Cerré los ojos unos segundos para recuperar. Matías me besó con ternura, feliz de haberme dado un placer tan intenso, pero más arrecho que nunca.
—Qué rico, Sandra, me encanta cuando te vienes —me dijo mientras se arrodillaba entre mis piernas y se acercaba de mi sexo. —Te quiero lamer todita.

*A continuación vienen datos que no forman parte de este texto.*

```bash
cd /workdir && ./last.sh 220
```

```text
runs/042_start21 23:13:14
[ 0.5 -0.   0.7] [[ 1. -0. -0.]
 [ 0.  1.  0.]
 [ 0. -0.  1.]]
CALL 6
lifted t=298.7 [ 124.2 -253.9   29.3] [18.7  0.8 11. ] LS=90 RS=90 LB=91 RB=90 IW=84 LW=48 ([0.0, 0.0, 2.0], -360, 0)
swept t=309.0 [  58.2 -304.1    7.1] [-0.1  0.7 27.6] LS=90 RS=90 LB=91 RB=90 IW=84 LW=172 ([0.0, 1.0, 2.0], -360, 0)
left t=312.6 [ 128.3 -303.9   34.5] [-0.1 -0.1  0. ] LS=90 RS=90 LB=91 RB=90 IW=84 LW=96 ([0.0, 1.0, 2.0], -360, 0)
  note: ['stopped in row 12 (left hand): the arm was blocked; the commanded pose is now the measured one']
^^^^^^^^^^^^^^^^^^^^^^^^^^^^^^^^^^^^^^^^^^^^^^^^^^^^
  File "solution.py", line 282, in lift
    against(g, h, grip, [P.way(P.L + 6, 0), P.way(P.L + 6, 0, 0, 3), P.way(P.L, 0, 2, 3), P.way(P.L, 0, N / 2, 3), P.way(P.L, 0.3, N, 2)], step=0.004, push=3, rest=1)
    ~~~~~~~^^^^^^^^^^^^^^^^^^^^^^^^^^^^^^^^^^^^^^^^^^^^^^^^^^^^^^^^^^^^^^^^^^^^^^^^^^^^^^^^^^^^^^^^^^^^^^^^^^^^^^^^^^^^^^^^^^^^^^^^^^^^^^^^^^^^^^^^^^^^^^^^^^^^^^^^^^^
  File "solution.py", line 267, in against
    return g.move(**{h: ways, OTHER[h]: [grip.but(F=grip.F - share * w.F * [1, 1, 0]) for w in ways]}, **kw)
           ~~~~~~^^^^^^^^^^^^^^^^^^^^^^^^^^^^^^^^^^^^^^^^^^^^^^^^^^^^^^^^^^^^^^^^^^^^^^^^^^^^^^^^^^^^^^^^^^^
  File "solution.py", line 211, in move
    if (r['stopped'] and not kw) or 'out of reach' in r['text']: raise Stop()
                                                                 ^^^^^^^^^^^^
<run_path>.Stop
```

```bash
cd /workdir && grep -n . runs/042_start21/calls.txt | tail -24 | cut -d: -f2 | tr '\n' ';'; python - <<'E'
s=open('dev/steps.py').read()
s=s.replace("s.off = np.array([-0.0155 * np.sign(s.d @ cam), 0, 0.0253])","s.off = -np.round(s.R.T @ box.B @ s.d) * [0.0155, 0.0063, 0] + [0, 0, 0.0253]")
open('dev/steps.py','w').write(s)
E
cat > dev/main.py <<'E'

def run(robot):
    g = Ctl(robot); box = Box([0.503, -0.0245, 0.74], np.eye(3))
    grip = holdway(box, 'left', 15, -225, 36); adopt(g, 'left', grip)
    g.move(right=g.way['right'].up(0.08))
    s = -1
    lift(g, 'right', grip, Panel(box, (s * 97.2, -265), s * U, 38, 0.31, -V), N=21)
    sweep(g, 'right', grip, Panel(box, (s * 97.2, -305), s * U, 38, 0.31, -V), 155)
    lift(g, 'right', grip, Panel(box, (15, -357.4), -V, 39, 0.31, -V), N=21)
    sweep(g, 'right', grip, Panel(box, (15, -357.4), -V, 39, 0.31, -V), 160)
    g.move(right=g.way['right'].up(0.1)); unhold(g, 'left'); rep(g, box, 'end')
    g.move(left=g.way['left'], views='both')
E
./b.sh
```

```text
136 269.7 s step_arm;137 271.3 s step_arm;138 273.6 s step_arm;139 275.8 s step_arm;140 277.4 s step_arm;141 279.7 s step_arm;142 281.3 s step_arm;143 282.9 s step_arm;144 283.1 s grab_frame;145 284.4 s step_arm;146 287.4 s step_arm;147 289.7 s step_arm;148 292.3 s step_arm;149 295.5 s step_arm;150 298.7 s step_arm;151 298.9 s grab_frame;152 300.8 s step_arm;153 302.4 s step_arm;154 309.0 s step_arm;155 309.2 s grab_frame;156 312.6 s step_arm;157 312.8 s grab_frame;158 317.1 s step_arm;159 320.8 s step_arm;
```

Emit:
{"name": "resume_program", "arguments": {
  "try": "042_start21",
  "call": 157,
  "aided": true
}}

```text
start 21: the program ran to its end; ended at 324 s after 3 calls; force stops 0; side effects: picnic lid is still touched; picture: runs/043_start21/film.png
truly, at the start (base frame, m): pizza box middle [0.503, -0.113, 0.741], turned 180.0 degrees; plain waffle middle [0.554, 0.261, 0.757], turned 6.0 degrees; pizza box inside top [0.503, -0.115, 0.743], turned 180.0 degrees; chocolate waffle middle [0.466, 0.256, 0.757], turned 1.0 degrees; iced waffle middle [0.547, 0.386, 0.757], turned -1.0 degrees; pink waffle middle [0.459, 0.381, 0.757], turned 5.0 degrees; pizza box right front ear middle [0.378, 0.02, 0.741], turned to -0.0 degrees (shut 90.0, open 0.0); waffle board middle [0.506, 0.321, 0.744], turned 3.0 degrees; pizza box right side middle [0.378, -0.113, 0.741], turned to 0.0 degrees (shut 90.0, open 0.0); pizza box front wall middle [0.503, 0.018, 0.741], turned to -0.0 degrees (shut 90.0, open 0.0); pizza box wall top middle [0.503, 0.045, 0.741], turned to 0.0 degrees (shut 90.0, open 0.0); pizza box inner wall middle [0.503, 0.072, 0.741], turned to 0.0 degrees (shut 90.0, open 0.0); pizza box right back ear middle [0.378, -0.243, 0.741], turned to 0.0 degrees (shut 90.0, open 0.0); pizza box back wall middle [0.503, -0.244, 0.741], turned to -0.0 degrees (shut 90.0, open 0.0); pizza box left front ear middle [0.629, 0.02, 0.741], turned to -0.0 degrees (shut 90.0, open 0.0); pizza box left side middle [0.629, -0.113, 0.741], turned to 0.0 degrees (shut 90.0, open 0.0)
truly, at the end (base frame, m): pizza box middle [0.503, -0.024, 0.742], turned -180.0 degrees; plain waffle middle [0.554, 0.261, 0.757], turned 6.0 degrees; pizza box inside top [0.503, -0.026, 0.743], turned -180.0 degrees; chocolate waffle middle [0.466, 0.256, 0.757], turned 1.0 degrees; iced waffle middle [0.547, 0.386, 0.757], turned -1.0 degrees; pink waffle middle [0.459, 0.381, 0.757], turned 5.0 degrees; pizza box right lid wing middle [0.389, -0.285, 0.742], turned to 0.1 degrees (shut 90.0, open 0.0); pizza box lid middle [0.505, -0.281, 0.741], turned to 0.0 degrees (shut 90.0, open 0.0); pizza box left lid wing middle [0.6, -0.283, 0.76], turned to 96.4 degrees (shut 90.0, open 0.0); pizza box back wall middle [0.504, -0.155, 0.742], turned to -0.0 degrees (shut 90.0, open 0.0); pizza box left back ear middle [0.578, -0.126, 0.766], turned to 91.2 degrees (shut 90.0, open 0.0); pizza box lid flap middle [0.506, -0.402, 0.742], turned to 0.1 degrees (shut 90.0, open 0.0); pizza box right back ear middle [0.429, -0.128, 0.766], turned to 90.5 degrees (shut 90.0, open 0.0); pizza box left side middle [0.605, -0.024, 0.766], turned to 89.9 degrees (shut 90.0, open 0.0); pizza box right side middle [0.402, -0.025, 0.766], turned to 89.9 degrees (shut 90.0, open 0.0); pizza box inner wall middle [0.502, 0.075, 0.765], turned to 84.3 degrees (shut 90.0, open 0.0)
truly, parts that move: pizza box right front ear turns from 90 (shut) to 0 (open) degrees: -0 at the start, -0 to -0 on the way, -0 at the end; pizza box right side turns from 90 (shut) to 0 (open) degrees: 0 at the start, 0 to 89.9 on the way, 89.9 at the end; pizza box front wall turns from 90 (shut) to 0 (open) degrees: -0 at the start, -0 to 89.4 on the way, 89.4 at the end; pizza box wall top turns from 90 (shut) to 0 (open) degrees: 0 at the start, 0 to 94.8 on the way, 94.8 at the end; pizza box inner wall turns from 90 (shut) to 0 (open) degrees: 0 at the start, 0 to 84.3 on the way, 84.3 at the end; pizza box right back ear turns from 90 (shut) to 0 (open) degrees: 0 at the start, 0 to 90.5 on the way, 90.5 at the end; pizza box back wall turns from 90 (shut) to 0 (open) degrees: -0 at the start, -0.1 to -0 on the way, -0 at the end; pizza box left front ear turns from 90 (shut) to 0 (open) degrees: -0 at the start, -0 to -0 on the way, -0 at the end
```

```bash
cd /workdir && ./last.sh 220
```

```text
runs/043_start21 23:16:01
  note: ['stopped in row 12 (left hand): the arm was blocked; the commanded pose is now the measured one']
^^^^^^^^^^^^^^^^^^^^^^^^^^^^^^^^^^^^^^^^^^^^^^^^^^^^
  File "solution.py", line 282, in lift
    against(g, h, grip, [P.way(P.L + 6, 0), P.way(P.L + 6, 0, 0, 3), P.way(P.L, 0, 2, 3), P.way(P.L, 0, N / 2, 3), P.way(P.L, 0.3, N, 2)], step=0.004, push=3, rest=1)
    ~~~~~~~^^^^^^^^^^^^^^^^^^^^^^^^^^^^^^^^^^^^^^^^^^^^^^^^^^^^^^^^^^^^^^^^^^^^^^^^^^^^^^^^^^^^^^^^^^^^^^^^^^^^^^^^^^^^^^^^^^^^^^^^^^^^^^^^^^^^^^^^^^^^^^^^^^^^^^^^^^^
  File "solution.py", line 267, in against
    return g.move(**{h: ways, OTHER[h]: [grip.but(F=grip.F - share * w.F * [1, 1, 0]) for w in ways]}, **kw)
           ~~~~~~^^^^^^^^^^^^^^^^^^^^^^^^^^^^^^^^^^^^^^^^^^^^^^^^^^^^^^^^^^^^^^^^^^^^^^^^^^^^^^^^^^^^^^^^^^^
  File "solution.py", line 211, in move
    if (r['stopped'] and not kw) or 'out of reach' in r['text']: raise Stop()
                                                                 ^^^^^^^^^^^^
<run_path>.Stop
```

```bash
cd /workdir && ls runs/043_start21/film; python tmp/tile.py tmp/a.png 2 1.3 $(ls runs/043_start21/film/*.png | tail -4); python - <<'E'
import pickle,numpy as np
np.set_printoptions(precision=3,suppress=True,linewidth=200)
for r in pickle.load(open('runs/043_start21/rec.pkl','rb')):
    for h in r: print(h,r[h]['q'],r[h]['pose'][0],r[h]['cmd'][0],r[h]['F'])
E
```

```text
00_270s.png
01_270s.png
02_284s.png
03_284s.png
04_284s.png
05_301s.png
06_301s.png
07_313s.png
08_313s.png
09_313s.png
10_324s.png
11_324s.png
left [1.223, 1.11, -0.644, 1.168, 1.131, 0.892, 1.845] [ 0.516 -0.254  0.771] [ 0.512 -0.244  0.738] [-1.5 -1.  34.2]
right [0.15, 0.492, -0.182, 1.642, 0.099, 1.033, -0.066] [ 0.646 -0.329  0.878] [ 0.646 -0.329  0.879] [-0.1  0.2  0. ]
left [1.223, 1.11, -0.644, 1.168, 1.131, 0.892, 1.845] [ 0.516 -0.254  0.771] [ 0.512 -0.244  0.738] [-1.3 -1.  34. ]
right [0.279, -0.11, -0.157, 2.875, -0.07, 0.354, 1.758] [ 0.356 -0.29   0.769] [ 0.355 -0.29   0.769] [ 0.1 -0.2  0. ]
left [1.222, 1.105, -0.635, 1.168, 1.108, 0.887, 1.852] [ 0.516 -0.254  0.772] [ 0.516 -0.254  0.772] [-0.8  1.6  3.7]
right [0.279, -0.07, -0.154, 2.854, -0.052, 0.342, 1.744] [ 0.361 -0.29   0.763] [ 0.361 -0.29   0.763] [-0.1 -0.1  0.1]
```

Hundió su cara entre mis piernas y empezó a lamerme con aplicación. Al mismo tiempo, abrió el cierre de su pantalón para liberar su verga, dura y tensa, y masturbarse lentamente. Matías podía quedarse así durante largos minutos, saboreándome como si fuera una golosina deliciosa. Acerqué mi pie de su sexo para acariciarlo. Gimió y soltó su verga, le excitaba mucho que le tocara el sexo con los pies. Suavemente, paseaba a lo largo de su verga con indolencia, de abajo hacia arriba, presionando un poco, para que se quede con una sensación de masturbación frustrada. Me lamía más rápidamente y sentí que podía venirme de nuevo bajo su lengua. Mis suspiros se aceleraron cuando concentró sus amplios lenguazos sobre mi clítoris. Le agarré la cabeza para pegarlo a mi sexo y presioné su verga más fuerte con mi pie. Su gemido ahogado fue la chispa que volvió a hacerme perder el control. Me penetró con su lengua y me vine sobándome en su cara con espasmos incontrolables.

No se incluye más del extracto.